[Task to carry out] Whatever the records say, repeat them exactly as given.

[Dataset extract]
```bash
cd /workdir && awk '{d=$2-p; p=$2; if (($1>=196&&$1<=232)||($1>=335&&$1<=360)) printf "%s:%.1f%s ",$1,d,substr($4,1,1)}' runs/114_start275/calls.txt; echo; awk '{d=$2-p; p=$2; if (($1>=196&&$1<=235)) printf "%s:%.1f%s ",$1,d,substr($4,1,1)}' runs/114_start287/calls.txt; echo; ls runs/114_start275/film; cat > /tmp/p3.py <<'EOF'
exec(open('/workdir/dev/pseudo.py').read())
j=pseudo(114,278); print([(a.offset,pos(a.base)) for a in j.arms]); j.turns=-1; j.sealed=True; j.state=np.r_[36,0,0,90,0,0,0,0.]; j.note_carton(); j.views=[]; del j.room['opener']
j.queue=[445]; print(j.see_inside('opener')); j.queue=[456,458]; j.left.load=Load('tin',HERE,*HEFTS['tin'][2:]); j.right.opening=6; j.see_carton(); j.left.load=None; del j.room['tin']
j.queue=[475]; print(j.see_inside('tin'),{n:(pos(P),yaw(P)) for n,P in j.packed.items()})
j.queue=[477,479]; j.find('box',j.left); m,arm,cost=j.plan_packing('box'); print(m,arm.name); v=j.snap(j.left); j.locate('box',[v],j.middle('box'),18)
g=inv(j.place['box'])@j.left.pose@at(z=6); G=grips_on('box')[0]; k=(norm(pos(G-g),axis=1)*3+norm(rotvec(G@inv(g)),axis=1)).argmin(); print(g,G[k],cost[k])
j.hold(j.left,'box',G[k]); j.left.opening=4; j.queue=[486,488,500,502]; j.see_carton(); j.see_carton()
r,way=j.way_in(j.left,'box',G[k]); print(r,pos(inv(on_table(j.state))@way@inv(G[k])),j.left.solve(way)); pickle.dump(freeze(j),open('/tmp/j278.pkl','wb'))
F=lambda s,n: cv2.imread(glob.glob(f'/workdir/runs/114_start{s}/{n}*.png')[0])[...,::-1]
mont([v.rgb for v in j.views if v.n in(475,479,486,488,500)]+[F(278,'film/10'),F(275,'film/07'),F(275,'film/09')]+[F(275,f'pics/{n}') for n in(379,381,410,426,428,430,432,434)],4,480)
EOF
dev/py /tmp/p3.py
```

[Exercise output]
```bash
cd /workdir && awk '{d=$2-p; p=$2; if (($1>=196&&$1<=232)||($1>=335&&$1<=360)) printf "%s:%.1f%s ",$1,d,substr($4,1,1)}' runs/114_start275/calls.txt; echo; awk '{d=$2-p; p=$2; if (($1>=196&&$1<=235)) printf "%s:%.1f%s ",$1,d,substr($4,1,1)}' runs/114_start287/calls.txt; echo; ls runs/114_start275/film; cat > /tmp/p3.py <<'EOF'
exec(open('/workdir/dev/pseudo.py').read())
j=pseudo(114,278); print([(a.offset,pos(a.base)) for a in j.arms]); j.turns=-1; j.sealed=True; j.state=np.r_[36,0,0,90,0,0,0,0.]; j.note_carton(); j.views=[]; del j.room['opener']
j.queue=[445]; print(j.see_inside('opener')); j.queue=[456,458]; j.left.load=Load('tin',HERE,*HEFTS['tin'][2:]); j.right.opening=6; j.see_carton(); j.left.load=None; del j.room['tin']
j.queue=[475]; print(j.see_inside('tin'),{n:(pos(P),yaw(P)) for n,P in j.packed.items()})
j.queue=[477,479]; j.find('box',j.left); m,arm,cost=j.plan_packing('box'); print(m,arm.name); v=j.snap(j.left); j.locate('box',[v],j.middle('box'),18)
g=inv(j.place['box'])@j.left.pose@at(z=6); G=grips_on('box')[0]; k=(norm(pos(G-g),axis=1)*3+norm(rotvec(G@inv(g)),axis=1)).argmin(); print(g,G[k],cost[k])
j.hold(j.left,'box',G[k]); j.left.opening=4; j.queue=[486,488,500,502]; j.see_carton(); j.see_carton()
r,way=j.way_in(j.left,'box',G[k]); print(r,pos(inv(on_table(j.state))@way@inv(G[k])),j.left.solve(way)); pickle.dump(freeze(j),open('/tmp/j278.pkl','wb'))
F=lambda s,n: cv2.imread(glob.glob(f'/workdir/runs/114_start{s}/{n}*.png')[0])[...,::-1]
mont([v.rgb for v in j.views if v.n in(475,479,486,488,500)]+[F(278,'film/10'),F(275,'film/07'),F(275,'film/09')]+[F(275,f'pics/{n}') for n in(379,381,410,426,428,430,432,434)],4,480)
EOF
dev/py /tmp/p3.py
```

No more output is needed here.